Sha shou ying (1981)
6/10
Weird and wonderful
1 June 2023
Warning: Spoilers
Also known as Kung Fu Rivals and the incredible title Kung Fu Emanuelle, Ninja In the Claws of the CIA was directed by John Liu, its star and the creator of the martial art Zen Kwun Do. In this film, that's the fighting power that America's CIA wants John, playing himself, to teach to their agents. Russia has already invented a strong fight skill and the Western powers believe that only Zen Kwun Do is strong enough to fight back. But that style means that its fighters must self-hypnotize themselves to forget lust and pain, something that Liu believes Americans can never do. But then they trick him into doing exactly that.

Once Liu - again, playing himself in a role where hushed world leaders stare at his karate magazine covers, which are as fake inside as pro wrestling magazines - is assigned to a base for training, he learns Pascho (Roger Paschy) is already teaching the men an art that makes them go insane. He saves one such fighter, Ho Wong (Casanova Wong) by giving him a rabbit in a box. It gets ripped to pieces and it seems that Ho Wong is unsaveable.

Yes, this movie is really weird and wonderful because of it.

It gets weirder.

Pascho doesn't believe that Zen Kwun Do fighters can forget about sex. So he hires Gisete (Jolanda Egger, Playboy Playmate of the month for June 1983) to try and get him hard, all while Ho Wong keeps kicking him. He has to keep horse riding stance - used for practicing punches or to strengthen the legs and back - while she basically goes down on him. He stays soft because that's how much of a man he is.

This all happens before Liu and CIA analyst Caroline (Mirta Miller, Blindman, Bolero, Santo vs. Dr. Death, The Shark Hunter, Eyeball; has anyone had a stranger and more amazing body of work?) go on the run. Or maybe he's dating single mother Raquel Evans (Emmanuelle y Carol). Or perhaps he's starting a martial arts school. But he's totally fighting people inside a ceramic shop, which is an excuse to destroy pottery on the level that Hong Kong stunt teams would go on to smash glass in the 1980s.

None of this adds up, as scenes neither begin or end. They just appear. Cities are mentioned, locations are suggested, but this movie has a lack of logic that even Godfrey Ho wouldn't be able to achieve. Liu is, as you may already know, the original director of New York Ninja, another movie that baffles the mind. He also made two other films, Dragon Blood and Zen Kwan Do Strikes Paris.

Oh yeah.

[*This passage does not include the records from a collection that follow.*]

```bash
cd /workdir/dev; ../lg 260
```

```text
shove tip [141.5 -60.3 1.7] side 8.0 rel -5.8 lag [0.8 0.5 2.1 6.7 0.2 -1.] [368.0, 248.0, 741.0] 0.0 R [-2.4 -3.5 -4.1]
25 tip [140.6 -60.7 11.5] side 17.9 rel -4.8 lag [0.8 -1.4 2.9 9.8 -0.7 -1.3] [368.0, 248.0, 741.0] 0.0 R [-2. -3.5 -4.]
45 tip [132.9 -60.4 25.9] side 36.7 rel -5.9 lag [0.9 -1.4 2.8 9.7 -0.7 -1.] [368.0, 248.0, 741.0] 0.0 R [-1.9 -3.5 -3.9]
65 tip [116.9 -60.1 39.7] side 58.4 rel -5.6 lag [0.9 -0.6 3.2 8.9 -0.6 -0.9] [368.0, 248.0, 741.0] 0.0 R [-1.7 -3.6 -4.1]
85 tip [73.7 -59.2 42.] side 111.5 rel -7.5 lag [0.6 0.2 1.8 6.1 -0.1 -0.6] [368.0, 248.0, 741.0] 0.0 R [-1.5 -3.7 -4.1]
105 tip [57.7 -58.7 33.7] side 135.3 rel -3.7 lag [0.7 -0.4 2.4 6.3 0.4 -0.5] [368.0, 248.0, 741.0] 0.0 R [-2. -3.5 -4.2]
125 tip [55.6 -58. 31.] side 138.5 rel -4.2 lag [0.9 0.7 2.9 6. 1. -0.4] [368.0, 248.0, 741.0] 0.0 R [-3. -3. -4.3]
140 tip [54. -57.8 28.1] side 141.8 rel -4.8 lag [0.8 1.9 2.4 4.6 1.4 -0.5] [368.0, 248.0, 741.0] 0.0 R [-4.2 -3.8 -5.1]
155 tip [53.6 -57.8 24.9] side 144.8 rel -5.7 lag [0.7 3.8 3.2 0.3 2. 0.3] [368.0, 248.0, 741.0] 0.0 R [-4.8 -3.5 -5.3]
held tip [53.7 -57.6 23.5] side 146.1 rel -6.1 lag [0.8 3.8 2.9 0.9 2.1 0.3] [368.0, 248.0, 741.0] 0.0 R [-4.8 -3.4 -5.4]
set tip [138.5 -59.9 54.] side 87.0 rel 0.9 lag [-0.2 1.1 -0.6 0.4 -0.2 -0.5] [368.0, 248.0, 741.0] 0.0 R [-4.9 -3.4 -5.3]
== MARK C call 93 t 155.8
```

John also has an identical twin brother who was in Vietnam but is now in a wheelchair. This is presented as a major story element and never really referred to again. Also: every woman who gets close to John dies. Don't have sex with this man. Or try and blow him in the woods while he does martial arts moves.

That being mentioned, this movie does shine a light on the strange techniques the CIA tried to teach its agents. Of course, it's hidden within a rambling martial arts movie that maybe ten people other than me are into, so while the truth is out there, the truth is hidden in a martial arts movie from 1983 that looks like it is a seventh generation VHS dub just placed into the wilds of the internet.

It also has a scene of John Liu doing martial arts in front of the Eiffel Tower just so you know that he really filmed some of this movie in Paris.